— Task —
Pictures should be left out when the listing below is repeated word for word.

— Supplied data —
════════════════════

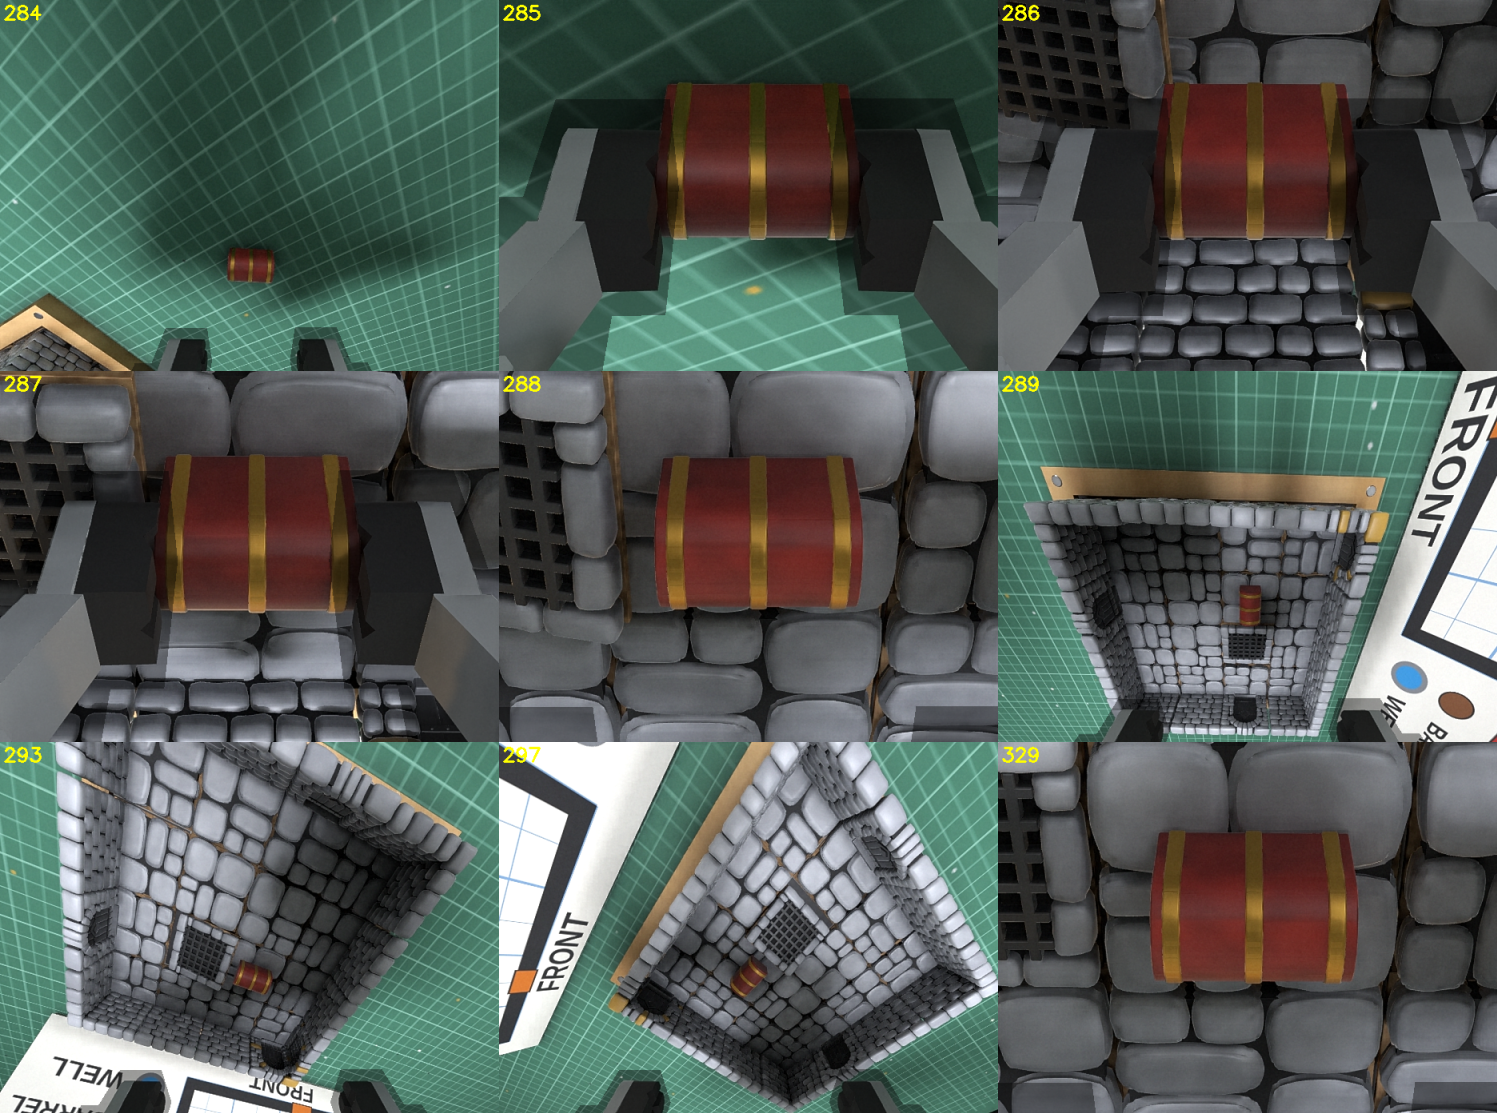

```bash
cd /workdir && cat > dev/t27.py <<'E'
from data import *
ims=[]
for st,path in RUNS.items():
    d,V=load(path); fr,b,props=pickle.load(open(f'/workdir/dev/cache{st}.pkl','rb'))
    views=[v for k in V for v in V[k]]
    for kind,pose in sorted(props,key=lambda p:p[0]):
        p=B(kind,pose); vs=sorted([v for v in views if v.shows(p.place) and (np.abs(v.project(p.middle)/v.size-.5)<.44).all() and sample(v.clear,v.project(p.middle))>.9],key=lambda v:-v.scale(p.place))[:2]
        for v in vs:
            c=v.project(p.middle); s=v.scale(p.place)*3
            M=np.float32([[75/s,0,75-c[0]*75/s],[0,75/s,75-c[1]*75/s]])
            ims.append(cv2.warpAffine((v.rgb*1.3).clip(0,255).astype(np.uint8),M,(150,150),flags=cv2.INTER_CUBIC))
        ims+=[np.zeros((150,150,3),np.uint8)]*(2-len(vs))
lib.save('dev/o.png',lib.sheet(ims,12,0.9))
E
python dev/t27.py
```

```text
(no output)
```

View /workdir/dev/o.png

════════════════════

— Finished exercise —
```bash
cd /workdir && cat > dev/t27.py <<'E'
from data import *
ims=[]
for st,path in RUNS.items():
    d,V=load(path); fr,b,props=pickle.load(open(f'/workdir/dev/cache{st}.pkl','rb'))
    views=[v for k in V for v in V[k]]
    for kind,pose in sorted(props,key=lambda p:p[0]):
        p=B(kind,pose); vs=sorted([v for v in views if v.shows(p.place) and (np.abs(v.project(p.middle)/v.size-.5)<.44).all() and sample(v.clear,v.project(p.middle))>.9],key=lambda v:-v.scale(p.place))[:2]
        for v in vs:
            c=v.project(p.middle); s=v.scale(p.place)*3
            M=np.float32([[75/s,0,75-c[0]*75/s],[0,75/s,75-c[1]*75/s]])
            ims.append(cv2.warpAffine((v.rgb*1.3).clip(0,255).astype(np.uint8),M,(150,150),flags=cv2.INTER_CUBIC))
        ims+=[np.zeros((150,150,3),np.uint8)]*(2-len(vs))
lib.save('dev/o.png',lib.sheet(ims,12,0.9))
E
python dev/t27.py
```

```text
(no output)
```

View /workdir/dev/o.png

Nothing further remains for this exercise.